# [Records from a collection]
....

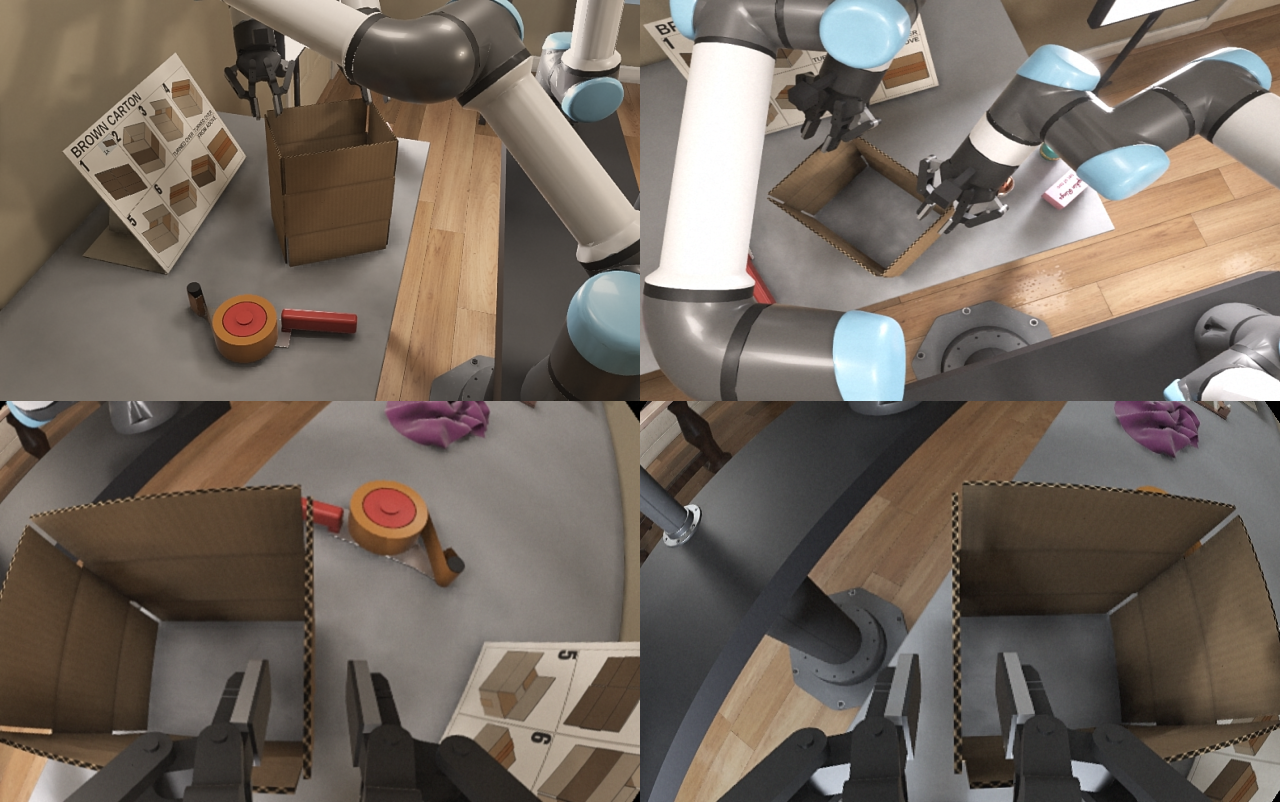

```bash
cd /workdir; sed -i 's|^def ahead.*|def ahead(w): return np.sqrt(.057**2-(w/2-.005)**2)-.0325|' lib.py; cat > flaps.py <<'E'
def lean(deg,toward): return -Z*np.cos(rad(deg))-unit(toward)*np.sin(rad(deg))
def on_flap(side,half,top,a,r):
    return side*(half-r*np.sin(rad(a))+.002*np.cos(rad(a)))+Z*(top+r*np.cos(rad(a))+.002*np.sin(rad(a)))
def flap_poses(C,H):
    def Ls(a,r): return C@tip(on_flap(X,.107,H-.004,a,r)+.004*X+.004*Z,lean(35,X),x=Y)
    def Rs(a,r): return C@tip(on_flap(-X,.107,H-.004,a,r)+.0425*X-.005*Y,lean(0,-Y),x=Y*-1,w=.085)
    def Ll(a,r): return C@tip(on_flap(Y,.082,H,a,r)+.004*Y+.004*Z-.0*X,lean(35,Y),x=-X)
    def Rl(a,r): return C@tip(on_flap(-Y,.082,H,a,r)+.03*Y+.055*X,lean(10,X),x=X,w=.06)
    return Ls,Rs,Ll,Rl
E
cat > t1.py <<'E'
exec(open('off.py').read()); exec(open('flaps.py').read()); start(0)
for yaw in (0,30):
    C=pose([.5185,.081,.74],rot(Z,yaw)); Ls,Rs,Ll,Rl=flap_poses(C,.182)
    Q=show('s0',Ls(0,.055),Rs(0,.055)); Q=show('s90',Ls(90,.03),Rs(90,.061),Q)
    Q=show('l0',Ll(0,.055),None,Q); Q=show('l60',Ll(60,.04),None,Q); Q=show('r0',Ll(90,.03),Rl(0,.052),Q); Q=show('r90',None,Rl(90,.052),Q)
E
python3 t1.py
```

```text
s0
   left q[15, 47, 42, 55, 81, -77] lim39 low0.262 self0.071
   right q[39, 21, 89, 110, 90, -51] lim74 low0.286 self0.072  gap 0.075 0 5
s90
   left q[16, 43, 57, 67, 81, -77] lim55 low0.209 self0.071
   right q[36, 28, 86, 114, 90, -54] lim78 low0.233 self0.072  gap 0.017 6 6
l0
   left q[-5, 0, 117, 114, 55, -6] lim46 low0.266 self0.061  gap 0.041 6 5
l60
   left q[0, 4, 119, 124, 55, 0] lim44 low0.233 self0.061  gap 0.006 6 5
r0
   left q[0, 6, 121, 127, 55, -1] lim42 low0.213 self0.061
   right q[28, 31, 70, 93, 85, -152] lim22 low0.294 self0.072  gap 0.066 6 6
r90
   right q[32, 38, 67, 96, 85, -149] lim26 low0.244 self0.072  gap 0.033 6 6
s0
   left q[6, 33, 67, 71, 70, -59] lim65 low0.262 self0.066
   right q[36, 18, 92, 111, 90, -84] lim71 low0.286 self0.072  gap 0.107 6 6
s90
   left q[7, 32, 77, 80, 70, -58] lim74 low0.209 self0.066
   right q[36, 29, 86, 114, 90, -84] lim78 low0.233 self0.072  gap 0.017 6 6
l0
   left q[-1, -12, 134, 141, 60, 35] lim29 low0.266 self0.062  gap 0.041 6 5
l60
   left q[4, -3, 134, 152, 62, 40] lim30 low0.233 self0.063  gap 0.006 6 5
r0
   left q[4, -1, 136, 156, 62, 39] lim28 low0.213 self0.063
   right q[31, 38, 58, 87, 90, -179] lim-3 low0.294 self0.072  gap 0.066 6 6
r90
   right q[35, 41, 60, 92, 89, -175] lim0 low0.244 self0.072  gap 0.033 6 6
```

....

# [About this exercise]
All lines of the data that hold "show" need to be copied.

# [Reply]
    Q=show('s0',Ls(0,.055),Rs(0,.055)); Q=show('s90',Ls(90,.03),Rs(90,.061),Q)
    Q=show('l0',Ll(0,.055),None,Q); Q=show('l60',Ll(60,.04),None,Q); Q=show('r0',Ll(90,.03),Rl(0,.052),Q); Q=show('r90',None,Rl(90,.052),Q)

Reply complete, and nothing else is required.